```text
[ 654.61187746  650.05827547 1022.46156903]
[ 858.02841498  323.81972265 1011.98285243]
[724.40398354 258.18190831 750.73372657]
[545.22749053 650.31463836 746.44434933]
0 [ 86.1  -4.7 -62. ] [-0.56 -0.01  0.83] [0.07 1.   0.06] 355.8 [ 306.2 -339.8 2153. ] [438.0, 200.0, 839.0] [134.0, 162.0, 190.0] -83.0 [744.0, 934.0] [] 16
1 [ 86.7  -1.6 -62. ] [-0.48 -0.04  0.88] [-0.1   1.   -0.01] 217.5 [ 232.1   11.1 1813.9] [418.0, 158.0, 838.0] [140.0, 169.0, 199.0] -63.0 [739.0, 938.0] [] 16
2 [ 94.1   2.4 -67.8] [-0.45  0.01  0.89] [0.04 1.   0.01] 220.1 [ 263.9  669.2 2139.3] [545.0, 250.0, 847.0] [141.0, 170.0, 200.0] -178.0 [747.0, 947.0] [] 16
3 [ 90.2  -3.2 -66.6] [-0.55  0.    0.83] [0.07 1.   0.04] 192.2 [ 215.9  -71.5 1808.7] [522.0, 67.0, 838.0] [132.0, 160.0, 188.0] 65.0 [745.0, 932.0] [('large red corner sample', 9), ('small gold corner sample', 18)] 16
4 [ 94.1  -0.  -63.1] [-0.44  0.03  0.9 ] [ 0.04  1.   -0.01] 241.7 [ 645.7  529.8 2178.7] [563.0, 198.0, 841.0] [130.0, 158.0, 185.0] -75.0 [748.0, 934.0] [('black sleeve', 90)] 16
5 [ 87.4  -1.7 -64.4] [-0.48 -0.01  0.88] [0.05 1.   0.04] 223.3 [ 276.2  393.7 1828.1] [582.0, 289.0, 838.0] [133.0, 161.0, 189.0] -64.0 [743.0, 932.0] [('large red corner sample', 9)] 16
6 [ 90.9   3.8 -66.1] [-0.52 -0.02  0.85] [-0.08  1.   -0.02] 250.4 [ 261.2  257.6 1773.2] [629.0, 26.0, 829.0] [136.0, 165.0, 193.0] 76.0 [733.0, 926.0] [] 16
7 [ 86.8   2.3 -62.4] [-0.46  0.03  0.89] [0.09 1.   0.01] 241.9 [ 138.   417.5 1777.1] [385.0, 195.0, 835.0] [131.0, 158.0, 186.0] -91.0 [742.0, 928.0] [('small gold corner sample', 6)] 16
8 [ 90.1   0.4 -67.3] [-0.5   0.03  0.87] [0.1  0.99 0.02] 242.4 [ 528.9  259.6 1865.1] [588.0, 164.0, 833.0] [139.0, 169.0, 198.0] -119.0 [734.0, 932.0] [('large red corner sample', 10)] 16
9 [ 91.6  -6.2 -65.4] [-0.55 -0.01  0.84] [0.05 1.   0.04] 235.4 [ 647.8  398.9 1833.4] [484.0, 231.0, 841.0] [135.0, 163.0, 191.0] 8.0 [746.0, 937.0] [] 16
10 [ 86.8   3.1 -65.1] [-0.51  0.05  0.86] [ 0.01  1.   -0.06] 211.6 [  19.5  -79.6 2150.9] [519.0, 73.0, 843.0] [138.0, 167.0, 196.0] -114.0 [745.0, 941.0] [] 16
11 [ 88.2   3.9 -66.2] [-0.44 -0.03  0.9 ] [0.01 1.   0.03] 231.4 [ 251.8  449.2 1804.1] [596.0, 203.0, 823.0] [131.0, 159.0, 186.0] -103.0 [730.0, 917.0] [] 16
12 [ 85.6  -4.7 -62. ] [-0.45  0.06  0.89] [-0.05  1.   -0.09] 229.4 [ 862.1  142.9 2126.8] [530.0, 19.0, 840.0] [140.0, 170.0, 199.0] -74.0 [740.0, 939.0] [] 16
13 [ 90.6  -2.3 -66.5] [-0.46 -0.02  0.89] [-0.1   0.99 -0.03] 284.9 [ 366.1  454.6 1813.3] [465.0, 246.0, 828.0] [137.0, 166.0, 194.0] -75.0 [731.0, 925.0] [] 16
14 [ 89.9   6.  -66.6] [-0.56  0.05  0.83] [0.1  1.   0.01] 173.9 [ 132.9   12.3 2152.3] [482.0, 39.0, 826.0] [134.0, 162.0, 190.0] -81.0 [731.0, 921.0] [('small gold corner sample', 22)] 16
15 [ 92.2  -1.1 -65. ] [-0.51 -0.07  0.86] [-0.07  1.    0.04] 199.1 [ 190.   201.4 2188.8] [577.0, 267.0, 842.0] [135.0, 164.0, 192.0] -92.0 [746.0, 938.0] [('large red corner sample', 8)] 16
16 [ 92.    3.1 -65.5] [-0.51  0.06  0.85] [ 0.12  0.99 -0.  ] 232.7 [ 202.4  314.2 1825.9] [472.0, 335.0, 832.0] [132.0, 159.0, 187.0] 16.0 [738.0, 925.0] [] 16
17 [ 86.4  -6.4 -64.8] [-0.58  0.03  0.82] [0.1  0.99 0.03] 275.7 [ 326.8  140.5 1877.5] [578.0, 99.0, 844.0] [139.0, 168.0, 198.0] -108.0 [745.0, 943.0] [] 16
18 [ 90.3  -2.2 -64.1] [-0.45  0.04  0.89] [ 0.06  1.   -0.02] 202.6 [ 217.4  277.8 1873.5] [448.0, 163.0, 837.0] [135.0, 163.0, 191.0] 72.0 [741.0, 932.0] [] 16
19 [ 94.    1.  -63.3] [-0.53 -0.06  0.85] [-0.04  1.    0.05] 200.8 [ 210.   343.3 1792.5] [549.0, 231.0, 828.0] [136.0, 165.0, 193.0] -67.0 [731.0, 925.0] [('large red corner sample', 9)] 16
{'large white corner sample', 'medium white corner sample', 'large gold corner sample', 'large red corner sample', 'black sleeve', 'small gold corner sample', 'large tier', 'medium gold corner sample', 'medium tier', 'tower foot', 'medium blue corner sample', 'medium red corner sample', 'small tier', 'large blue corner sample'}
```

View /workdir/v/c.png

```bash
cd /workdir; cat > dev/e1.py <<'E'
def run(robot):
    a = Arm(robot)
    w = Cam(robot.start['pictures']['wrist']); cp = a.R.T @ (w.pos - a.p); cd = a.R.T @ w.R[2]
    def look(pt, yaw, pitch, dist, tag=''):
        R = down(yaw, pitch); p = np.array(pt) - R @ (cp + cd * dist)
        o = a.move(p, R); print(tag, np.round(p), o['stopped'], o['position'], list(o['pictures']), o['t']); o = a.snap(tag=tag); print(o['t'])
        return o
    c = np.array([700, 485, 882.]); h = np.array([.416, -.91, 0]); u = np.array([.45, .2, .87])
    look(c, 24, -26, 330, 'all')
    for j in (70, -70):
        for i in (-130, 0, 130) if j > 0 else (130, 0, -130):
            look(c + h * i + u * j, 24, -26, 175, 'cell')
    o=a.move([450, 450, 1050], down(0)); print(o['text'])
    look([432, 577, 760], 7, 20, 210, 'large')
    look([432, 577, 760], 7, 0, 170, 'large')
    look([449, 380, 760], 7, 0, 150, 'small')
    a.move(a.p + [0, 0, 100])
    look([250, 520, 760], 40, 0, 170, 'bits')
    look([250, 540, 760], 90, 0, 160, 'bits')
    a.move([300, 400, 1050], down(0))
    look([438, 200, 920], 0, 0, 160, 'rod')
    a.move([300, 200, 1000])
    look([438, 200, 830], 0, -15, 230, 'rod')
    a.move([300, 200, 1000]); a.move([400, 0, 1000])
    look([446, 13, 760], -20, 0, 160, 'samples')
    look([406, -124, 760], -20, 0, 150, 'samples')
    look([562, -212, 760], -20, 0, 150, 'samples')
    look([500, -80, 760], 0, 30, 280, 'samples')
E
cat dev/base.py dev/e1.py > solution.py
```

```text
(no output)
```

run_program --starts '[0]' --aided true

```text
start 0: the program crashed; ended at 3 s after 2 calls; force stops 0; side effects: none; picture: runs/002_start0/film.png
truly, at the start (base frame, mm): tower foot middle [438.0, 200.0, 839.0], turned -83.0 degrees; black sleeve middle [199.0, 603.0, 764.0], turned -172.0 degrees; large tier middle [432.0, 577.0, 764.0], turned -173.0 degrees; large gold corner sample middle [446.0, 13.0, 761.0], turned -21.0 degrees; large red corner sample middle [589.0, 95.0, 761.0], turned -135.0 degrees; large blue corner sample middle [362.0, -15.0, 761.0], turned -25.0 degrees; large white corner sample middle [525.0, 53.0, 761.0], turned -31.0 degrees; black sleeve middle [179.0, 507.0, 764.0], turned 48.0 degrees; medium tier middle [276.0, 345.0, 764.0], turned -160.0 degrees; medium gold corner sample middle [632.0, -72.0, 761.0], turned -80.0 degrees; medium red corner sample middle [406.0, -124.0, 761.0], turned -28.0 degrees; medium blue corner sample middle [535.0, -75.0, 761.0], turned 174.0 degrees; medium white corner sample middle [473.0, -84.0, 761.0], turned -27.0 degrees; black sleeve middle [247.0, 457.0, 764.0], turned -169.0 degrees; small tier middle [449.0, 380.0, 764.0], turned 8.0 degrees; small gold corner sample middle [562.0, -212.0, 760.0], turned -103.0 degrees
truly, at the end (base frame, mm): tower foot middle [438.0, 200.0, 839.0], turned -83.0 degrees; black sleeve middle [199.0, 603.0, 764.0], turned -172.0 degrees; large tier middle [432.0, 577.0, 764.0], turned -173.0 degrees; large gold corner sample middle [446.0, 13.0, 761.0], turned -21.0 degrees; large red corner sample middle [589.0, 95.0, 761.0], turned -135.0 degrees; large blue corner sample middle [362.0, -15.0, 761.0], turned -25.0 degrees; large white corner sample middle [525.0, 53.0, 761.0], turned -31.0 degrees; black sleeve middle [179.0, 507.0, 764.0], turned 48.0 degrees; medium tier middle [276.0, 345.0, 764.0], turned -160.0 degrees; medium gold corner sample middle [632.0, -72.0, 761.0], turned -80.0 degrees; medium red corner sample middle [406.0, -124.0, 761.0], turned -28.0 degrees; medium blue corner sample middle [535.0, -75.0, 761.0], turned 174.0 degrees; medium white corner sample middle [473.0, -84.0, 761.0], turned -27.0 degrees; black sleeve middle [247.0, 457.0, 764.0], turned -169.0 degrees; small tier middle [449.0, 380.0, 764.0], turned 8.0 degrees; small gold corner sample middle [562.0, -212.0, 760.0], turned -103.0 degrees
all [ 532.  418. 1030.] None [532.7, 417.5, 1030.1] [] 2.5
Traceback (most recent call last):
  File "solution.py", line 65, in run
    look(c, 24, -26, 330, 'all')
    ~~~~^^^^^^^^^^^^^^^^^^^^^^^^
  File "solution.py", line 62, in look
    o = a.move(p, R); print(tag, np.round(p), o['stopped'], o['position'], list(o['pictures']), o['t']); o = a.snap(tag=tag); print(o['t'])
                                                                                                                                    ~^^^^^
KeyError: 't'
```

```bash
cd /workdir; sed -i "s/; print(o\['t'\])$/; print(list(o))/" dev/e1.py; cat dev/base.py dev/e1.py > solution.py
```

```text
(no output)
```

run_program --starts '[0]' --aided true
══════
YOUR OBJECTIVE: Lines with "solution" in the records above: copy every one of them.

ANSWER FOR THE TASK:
cat dev/base.py dev/e1.py > solution.py
  File "solution.py", line 65, in run
  File "solution.py", line 62, in look
cd /workdir; sed -i "s/; print(o\['t'\])$/; print(list(o))/" dev/e1.py; cat dev/base.py dev/e1.py > solution.py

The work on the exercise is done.